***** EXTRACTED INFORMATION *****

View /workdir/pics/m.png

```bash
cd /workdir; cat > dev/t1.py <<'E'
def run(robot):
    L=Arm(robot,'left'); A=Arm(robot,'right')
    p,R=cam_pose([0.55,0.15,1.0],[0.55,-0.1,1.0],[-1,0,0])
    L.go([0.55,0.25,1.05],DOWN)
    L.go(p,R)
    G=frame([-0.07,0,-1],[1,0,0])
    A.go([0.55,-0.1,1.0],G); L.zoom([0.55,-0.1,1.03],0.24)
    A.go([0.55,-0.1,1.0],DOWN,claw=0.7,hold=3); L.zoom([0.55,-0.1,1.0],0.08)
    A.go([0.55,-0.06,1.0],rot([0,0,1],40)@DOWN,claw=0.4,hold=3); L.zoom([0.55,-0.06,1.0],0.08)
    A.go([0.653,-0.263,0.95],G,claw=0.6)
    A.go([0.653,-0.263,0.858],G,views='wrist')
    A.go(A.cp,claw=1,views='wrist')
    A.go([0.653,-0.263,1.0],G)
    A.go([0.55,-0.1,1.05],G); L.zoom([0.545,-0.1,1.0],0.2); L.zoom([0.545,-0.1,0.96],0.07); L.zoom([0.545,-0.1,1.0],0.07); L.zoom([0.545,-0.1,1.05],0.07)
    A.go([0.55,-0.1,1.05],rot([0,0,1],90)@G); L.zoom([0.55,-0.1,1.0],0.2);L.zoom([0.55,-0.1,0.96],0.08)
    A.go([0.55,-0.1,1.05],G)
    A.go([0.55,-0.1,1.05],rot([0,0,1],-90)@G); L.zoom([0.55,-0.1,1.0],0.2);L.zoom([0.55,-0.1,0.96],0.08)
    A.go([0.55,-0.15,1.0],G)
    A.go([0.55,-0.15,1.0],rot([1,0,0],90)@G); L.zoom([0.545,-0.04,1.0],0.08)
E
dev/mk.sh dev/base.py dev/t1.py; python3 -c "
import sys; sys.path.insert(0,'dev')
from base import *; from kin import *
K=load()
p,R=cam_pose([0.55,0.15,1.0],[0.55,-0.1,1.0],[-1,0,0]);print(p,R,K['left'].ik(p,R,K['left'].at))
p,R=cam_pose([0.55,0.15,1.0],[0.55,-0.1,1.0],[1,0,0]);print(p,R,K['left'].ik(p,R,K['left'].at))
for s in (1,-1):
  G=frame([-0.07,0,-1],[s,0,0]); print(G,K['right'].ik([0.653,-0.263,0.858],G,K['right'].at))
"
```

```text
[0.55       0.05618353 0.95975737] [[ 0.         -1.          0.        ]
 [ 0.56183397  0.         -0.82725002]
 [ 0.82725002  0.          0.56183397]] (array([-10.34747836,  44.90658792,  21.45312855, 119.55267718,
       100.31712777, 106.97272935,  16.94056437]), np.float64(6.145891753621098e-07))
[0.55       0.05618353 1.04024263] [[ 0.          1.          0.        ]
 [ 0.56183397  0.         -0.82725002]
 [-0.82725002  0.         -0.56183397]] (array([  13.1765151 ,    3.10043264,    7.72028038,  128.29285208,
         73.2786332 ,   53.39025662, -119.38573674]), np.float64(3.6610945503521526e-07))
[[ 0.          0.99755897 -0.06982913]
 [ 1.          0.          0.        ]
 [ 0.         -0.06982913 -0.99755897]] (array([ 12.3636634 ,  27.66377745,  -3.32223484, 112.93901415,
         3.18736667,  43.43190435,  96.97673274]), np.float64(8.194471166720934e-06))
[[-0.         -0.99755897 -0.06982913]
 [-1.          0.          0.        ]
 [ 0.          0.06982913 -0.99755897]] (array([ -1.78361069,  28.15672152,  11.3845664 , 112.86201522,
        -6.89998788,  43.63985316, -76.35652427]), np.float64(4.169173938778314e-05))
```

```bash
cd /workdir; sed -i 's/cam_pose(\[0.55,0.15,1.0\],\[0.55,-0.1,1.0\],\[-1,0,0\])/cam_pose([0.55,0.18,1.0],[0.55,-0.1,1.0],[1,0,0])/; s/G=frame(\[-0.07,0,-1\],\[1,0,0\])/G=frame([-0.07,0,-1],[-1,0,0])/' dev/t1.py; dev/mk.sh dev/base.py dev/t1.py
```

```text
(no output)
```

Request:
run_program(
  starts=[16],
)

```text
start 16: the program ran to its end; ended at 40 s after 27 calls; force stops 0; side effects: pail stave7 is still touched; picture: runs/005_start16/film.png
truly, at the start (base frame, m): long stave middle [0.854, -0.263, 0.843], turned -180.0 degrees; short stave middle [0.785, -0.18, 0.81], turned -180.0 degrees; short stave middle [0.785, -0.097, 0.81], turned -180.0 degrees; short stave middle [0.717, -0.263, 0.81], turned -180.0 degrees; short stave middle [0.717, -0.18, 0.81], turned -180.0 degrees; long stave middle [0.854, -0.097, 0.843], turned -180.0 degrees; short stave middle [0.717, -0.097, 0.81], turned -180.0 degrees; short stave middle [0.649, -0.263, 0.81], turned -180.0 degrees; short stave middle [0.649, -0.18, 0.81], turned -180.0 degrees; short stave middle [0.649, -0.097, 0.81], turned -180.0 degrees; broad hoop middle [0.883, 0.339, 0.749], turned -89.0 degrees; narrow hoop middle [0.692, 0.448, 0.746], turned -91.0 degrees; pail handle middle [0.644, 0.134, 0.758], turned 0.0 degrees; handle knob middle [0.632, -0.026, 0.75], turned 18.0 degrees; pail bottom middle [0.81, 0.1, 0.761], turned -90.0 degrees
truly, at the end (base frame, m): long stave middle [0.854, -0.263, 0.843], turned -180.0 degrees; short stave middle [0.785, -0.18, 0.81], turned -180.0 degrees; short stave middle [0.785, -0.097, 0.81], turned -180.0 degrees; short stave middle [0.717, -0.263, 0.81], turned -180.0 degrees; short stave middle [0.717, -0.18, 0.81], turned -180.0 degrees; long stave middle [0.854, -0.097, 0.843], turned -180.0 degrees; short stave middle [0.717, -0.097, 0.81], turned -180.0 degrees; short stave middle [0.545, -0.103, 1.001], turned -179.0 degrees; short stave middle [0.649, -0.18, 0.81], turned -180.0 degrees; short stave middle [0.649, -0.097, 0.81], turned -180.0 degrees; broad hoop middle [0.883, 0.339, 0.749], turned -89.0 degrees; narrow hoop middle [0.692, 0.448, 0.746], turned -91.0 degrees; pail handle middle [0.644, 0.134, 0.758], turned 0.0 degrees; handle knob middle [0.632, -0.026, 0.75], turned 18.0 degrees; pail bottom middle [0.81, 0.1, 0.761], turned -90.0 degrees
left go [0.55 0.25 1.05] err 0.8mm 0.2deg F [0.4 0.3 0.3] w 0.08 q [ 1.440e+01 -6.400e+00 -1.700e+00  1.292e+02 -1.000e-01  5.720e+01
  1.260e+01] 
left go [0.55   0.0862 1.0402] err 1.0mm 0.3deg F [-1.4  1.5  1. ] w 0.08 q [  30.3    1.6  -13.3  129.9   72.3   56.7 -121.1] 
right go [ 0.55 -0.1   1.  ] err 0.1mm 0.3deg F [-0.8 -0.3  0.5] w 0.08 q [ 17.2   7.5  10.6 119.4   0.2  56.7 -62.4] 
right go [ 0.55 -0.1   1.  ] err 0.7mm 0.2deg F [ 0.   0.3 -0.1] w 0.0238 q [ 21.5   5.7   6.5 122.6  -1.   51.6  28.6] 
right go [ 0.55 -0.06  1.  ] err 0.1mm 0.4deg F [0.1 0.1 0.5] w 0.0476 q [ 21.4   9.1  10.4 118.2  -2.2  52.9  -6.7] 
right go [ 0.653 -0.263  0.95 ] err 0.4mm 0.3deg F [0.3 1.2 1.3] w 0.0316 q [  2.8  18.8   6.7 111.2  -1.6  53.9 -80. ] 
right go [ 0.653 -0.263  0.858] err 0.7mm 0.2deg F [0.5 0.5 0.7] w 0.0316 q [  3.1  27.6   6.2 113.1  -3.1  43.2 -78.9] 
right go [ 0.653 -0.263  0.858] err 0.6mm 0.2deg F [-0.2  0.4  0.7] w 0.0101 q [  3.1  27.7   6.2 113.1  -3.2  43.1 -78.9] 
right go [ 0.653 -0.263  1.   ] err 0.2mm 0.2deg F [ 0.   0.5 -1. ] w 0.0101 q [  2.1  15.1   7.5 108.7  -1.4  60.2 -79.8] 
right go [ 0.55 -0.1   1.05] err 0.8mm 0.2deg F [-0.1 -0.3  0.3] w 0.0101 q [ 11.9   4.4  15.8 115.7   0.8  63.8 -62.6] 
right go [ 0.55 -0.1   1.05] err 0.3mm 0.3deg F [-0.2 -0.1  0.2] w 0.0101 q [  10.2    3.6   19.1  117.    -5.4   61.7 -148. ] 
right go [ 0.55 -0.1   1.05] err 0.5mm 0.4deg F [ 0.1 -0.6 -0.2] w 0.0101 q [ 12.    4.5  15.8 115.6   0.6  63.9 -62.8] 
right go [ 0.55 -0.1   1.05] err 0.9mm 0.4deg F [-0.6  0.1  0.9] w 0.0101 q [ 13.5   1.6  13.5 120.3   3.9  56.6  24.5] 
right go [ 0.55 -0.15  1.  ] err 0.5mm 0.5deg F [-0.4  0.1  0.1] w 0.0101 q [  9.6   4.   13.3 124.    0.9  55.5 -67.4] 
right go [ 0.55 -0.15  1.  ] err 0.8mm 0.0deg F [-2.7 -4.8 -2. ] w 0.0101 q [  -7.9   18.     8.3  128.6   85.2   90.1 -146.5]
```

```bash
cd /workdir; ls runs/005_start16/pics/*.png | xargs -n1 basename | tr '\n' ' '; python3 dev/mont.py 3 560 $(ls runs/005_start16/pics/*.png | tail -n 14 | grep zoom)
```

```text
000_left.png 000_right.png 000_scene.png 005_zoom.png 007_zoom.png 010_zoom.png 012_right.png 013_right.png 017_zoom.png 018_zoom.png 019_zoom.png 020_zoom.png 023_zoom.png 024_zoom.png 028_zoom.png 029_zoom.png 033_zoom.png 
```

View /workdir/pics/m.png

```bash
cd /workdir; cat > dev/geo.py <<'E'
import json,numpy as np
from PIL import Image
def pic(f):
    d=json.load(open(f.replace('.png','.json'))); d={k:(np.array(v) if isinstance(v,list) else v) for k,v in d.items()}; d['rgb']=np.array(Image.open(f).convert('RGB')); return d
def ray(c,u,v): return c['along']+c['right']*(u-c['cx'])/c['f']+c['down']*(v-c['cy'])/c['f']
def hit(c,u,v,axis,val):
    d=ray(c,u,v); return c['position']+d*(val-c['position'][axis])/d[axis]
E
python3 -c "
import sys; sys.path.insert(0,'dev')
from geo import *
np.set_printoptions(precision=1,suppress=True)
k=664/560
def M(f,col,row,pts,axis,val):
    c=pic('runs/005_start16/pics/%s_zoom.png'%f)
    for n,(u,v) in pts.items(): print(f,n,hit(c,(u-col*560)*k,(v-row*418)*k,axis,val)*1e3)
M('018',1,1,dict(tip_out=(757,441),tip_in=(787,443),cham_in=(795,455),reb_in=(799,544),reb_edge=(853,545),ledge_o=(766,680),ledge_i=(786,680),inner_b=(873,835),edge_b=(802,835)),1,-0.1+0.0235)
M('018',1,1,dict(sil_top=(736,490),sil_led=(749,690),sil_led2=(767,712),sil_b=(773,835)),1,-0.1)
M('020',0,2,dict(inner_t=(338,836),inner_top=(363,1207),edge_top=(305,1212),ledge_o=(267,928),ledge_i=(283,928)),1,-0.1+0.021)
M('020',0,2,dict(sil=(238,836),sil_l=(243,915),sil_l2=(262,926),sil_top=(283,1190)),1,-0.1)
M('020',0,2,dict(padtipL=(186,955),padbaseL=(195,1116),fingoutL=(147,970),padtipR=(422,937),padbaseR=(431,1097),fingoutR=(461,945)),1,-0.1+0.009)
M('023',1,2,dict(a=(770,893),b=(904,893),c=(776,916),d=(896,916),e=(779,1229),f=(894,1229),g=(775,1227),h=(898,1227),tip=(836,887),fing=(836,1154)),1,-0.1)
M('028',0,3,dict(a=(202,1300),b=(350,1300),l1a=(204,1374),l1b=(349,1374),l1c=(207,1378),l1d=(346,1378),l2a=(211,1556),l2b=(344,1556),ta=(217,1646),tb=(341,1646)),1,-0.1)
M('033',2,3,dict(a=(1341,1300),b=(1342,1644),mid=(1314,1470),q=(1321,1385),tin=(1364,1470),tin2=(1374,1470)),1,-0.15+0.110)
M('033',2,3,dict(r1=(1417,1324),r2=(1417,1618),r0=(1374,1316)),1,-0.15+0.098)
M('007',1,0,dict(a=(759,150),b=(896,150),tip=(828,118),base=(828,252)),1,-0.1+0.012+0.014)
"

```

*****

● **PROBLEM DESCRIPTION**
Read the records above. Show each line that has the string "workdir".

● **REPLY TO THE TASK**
View /workdir/pics/m.png
cd /workdir; cat > dev/t1.py <<'E'
cd /workdir; sed -i 's/cam_pose(\[0.55,0.15,1.0\],\[0.55,-0.1,1.0\],\[-1,0,0\])/cam_pose([0.55,0.18,1.0],[0.55,-0.1,1.0],[1,0,0])/; s/G=frame(\[-0.07,0,-1\],\[1,0,0\])/G=frame([-0.07,0,-1],[-1,0,0])/' dev/t1.py; dev/mk.sh dev/base.py dev/t1.py
cd /workdir; ls runs/005_start16/pics/*.png | xargs -n1 basename | tr '\n' ' '; python3 dev/mont.py 3 560 $(ls runs/005_start16/pics/*.png | tail -n 14 | grep zoom)
View /workdir/pics/m.png
cd /workdir; cat > dev/geo.py <<'E'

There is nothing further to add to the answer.